Researcher in the lab

Credit: Rhoda Baer

Indirectly targeting the prosurvival protein Mcl-1 can reverse chemoresistance in lymphoma and other cancer cells, investigators have reported in The Journal of Biological Chemistry.

The team found that targeting an enzyme known as protein phosphatase 2A (PP2A) inhibited Mcl-1 dephosphorylation, which prompted the loss of Mcl-1 in chemoresistant Burkitt lymphoma cells.

“These findings may lead to a new target for chemoresistant cancer cells,” said Ruth W. Craig, PhD, of Geisel School of Medicine at Dartmouth in Hanover, New Hampshire.

“These cells are resistant to multiple types of standard chemotherapeutic agents because of [Mcl-1] overexpression. However, Mcl-1 expression plummets when we inhibit [PP2A], and then cancer cells subsequently die.”

Dr Craig and her colleagues found that PP2A can be inhibited to stop the removal of phosphate groups from a regulatory motif in Mcl-1 referred to as the PEST region (enriched with amino acids proline, glutamic acid, serine, and threonine).

And inhibiting the removal of phosphate groups, such as at threonine-163 and serine-159, targets the Mcl-1 protein for rapid destruction.

To reach this conclusion, the investigators studied BL41-3 cells, a Burkitt lymphoma cell line that overexpresses Mcl-1 and has proven resistant to multiple treatments.

The team exposed BL41-3 cells to 2 different PP2A inhibitors, okadaic acid and calyculin A. Both drugs prompted an increase in phosphorylation at threonine-163 and serine-159, as well as a decrease in Mcl-1 expression.

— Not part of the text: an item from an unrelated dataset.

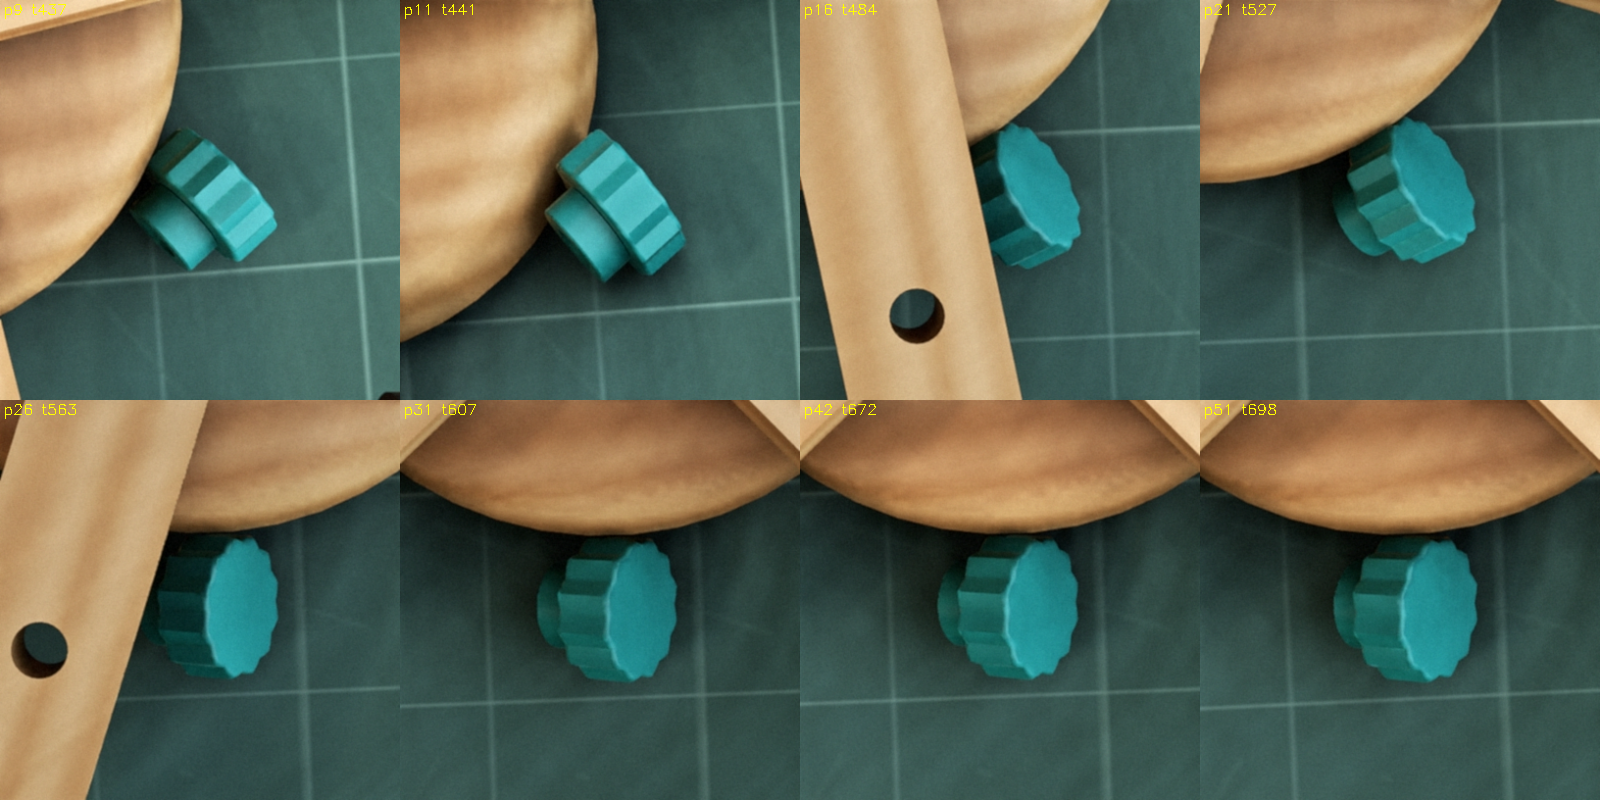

Further investigation confirmed that PP2A interacts with Mcl-1. And, as with therapeutic targeting, shRNA knockdown of PP2A/Aα increased phosphorylation while decreasing Mcl-1 expression.

Finally, the investigators showed the increase in Mcl-1 phosphorylation and decrease in its expression occurred well before markers of cell death appeared—about 2 to 3 hours before.

“PP2A is a complex multi-subunit enzyme, and we hope to identify more specifically which form of PP2A is involved in dephosphorylating Mcl-1,” Dr Craig said. “This could [provide us with] a more specific way of causing Mcl-1 destruction.”